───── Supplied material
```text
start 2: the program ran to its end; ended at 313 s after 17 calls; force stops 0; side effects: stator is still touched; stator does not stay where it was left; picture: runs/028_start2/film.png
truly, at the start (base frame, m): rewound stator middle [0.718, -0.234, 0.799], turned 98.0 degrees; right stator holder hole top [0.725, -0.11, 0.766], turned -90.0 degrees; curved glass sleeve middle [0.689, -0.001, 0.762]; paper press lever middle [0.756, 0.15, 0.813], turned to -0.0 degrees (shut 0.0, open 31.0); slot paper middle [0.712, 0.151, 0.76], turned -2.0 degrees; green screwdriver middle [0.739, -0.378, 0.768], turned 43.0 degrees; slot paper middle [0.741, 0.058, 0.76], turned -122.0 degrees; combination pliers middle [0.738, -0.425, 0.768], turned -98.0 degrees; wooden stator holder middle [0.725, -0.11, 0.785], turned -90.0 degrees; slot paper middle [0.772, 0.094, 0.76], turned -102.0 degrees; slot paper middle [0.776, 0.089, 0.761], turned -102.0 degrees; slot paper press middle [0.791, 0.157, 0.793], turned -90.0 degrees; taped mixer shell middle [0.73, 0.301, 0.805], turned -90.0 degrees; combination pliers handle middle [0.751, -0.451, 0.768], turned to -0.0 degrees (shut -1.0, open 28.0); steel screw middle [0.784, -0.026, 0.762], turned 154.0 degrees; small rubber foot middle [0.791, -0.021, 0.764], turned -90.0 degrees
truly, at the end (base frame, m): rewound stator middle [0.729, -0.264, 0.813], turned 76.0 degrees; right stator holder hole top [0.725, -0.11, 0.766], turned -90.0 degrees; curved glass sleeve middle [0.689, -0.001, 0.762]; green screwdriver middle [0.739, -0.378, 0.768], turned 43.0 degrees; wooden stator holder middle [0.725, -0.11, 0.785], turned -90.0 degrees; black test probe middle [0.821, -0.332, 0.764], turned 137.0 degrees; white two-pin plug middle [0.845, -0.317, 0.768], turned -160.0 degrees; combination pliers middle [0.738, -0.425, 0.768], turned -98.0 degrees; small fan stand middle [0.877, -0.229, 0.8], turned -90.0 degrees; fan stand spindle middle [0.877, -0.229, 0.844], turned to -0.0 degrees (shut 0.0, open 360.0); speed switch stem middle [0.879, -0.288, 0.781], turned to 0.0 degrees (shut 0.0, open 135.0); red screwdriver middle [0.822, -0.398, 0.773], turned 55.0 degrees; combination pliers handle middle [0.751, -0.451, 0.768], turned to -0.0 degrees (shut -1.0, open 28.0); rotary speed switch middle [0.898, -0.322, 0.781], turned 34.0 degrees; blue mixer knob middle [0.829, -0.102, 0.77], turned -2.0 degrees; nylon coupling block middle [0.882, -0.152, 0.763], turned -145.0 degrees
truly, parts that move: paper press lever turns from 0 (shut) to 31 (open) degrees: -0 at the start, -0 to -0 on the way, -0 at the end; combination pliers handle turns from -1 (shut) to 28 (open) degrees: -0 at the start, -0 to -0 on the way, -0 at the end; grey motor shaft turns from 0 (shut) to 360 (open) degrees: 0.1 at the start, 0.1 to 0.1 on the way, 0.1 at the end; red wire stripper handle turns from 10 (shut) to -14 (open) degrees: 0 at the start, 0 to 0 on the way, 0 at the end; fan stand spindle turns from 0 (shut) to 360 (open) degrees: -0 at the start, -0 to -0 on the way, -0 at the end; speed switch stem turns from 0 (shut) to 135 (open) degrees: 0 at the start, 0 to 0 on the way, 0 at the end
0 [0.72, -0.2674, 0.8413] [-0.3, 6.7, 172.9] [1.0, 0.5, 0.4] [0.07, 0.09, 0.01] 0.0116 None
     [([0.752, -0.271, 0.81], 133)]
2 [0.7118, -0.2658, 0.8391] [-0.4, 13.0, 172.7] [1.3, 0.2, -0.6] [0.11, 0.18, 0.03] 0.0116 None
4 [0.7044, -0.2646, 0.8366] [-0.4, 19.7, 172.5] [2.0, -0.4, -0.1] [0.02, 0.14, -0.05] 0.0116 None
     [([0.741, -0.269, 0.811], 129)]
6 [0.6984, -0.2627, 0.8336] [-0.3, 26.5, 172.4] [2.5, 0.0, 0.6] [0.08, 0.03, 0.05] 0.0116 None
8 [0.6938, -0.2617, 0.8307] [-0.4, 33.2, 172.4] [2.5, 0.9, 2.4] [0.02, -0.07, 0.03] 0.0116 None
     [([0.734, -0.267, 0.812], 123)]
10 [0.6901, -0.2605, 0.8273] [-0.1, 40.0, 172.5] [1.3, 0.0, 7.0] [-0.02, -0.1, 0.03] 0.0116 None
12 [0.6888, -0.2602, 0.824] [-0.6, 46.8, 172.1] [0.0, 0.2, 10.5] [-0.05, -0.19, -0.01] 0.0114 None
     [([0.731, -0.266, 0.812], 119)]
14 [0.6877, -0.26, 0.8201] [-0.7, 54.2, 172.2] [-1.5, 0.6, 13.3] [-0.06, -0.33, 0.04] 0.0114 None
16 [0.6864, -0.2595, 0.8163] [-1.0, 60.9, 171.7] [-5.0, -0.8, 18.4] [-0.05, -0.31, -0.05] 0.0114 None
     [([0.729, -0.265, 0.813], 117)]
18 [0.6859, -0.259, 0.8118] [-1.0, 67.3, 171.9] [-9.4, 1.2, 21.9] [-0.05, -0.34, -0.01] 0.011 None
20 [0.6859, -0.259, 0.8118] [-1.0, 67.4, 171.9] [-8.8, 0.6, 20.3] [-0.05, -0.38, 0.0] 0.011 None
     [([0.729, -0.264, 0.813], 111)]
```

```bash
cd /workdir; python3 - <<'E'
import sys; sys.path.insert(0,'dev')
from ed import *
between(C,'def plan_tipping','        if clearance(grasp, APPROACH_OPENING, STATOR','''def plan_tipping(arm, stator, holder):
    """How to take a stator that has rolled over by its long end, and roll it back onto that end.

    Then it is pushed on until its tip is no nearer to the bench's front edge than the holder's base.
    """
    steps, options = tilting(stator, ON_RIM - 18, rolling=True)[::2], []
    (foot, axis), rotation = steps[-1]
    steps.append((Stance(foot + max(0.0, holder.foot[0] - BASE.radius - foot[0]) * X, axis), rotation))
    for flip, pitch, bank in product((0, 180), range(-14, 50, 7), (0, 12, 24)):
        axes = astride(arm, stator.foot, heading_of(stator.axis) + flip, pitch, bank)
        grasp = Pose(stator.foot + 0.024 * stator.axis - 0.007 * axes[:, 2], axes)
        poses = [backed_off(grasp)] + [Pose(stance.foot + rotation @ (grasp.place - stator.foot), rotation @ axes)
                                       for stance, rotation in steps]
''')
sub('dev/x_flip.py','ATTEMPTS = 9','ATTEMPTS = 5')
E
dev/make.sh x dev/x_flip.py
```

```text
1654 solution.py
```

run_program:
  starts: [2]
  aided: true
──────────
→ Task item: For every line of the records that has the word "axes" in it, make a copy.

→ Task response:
        axes = astride(arm, stator.foot, heading_of(stator.axis) + flip, pitch, bank)
        grasp = Pose(stator.foot + 0.024 * stator.axis - 0.007 * axes[:, 2], axes)
        poses = [backed_off(grasp)] + [Pose(stance.foot + rotation @ (grasp.place - stator.foot), rotation @ axes)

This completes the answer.